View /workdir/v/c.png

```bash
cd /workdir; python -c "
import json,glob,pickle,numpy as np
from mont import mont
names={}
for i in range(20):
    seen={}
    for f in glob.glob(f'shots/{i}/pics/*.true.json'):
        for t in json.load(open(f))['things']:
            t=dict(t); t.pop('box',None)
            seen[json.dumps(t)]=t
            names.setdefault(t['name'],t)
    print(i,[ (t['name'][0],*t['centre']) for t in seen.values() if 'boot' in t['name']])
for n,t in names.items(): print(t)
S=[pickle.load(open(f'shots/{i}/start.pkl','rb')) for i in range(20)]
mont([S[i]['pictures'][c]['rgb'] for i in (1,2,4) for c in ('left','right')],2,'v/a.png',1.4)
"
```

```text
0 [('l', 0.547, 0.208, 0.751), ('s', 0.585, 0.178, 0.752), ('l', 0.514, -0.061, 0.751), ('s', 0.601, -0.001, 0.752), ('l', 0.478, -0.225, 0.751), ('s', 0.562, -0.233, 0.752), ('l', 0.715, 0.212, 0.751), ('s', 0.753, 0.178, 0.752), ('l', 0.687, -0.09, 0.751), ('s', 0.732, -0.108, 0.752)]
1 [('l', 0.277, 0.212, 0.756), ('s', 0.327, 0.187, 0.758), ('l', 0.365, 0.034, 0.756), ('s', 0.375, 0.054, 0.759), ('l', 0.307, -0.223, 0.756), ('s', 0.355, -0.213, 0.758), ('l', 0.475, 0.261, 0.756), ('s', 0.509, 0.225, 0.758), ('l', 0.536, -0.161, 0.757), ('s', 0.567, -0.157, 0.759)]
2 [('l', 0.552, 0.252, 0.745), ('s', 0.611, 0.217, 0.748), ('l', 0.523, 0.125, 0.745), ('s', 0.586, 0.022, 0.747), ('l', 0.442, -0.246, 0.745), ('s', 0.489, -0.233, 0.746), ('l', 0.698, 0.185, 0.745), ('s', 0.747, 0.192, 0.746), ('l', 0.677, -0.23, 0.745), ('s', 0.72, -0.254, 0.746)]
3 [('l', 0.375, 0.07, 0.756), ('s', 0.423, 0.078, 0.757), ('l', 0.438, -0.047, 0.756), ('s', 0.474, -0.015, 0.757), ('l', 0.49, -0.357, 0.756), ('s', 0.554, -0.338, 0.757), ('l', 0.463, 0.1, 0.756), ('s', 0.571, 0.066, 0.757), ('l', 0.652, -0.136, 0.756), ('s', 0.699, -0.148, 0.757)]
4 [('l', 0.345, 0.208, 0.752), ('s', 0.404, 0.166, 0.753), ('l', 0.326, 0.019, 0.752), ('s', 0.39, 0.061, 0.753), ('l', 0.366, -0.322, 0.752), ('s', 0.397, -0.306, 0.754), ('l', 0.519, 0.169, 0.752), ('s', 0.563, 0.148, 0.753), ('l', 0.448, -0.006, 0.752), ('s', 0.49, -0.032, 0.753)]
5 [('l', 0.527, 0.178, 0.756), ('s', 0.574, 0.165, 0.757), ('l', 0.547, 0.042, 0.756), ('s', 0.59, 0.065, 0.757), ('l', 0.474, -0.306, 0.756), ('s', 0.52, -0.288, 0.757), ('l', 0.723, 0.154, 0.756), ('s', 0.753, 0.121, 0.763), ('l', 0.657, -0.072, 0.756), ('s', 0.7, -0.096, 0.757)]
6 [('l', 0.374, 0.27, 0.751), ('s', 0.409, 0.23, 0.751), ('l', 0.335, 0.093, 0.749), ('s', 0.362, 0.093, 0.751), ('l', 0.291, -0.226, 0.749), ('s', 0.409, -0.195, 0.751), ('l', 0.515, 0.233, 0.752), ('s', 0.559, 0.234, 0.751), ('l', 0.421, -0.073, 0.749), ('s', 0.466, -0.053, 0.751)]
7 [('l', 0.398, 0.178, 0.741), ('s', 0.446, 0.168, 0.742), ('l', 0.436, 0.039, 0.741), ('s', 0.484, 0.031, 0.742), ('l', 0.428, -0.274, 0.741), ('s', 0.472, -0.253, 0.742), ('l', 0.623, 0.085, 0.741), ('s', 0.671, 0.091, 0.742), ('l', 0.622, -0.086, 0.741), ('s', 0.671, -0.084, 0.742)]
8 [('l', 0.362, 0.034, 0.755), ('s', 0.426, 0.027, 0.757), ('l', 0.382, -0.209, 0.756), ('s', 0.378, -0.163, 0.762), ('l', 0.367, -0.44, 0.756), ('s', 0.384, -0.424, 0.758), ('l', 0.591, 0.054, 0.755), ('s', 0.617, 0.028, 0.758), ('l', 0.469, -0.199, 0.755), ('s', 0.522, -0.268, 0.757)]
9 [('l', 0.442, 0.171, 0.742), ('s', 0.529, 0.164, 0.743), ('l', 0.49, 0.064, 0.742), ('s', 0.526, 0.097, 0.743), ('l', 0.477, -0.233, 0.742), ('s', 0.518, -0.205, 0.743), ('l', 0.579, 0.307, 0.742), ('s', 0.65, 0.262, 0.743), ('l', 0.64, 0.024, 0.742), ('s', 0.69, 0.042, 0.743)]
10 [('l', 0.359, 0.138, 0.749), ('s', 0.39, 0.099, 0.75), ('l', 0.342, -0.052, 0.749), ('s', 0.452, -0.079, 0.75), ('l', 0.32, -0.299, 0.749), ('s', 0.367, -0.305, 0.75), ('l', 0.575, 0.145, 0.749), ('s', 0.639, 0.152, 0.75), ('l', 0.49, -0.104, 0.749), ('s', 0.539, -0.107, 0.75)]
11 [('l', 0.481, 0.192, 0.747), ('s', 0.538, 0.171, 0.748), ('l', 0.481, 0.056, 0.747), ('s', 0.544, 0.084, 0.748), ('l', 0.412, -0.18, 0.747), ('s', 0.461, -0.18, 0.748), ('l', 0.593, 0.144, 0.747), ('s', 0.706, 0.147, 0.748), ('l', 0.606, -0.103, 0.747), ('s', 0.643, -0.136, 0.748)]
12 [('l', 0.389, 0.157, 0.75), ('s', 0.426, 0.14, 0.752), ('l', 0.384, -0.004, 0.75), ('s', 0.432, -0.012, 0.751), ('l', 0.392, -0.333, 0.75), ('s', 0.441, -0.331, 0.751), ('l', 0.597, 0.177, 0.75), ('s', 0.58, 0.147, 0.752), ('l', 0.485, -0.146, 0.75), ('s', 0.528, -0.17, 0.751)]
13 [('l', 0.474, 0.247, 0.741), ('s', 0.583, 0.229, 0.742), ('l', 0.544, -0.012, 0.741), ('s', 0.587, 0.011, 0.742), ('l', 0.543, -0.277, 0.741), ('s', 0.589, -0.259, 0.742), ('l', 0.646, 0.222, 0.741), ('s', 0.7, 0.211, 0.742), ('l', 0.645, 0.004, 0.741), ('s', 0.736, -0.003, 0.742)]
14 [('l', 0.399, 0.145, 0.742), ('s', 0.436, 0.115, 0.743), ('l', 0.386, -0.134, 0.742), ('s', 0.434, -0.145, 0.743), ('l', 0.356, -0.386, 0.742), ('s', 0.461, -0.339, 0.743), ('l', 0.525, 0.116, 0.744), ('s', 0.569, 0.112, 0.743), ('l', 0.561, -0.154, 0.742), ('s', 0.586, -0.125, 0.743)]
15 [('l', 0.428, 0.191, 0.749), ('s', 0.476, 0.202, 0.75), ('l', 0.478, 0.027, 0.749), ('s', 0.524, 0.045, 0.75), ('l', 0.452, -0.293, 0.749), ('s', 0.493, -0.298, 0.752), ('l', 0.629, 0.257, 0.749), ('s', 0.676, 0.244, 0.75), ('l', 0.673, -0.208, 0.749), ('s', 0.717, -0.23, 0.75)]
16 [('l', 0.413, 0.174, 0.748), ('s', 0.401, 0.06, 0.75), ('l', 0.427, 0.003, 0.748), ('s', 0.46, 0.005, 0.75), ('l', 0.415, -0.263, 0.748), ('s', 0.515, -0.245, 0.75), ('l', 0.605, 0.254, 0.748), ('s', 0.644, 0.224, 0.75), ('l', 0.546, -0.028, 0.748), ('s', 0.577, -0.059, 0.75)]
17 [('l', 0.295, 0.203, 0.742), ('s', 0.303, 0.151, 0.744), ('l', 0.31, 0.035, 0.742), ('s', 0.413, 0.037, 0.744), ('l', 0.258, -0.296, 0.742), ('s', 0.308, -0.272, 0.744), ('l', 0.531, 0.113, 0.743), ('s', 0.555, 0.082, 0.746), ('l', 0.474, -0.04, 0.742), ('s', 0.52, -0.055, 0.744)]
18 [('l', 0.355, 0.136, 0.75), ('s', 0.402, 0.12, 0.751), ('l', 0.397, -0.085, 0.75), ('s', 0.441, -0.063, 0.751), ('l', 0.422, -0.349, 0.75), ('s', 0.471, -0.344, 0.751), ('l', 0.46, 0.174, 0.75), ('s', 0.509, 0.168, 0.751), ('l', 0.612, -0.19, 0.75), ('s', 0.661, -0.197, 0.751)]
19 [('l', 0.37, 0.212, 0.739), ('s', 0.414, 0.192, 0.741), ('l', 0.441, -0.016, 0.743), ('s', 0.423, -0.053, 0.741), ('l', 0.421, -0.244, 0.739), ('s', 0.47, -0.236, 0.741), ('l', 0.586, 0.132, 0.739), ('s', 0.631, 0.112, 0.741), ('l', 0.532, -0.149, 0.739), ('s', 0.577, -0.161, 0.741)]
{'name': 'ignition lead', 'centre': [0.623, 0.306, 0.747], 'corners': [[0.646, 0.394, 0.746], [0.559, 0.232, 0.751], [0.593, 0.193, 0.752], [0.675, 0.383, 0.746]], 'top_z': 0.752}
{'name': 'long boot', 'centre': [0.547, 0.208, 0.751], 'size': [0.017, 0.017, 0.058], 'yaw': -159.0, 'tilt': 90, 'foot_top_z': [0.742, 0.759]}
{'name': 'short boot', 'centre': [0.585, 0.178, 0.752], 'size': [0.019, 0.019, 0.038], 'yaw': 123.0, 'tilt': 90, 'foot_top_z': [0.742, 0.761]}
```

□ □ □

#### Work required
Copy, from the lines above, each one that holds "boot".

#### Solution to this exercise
    print(i,[ (t['name'][0],*t['centre']) for t in seen.values() if 'boot' in t['name']])
{'name': 'long boot', 'centre': [0.547, 0.208, 0.751], 'size': [0.017, 0.017, 0.058], 'yaw': -159.0, 'tilt': 90, 'foot_top_z': [0.742, 0.759]}
{'name': 'short boot', 'centre': [0.585, 0.178, 0.752], 'size': [0.019, 0.019, 0.038], 'yaw': 123.0, 'tilt': 90, 'foot_top_z': [0.742, 0.761]}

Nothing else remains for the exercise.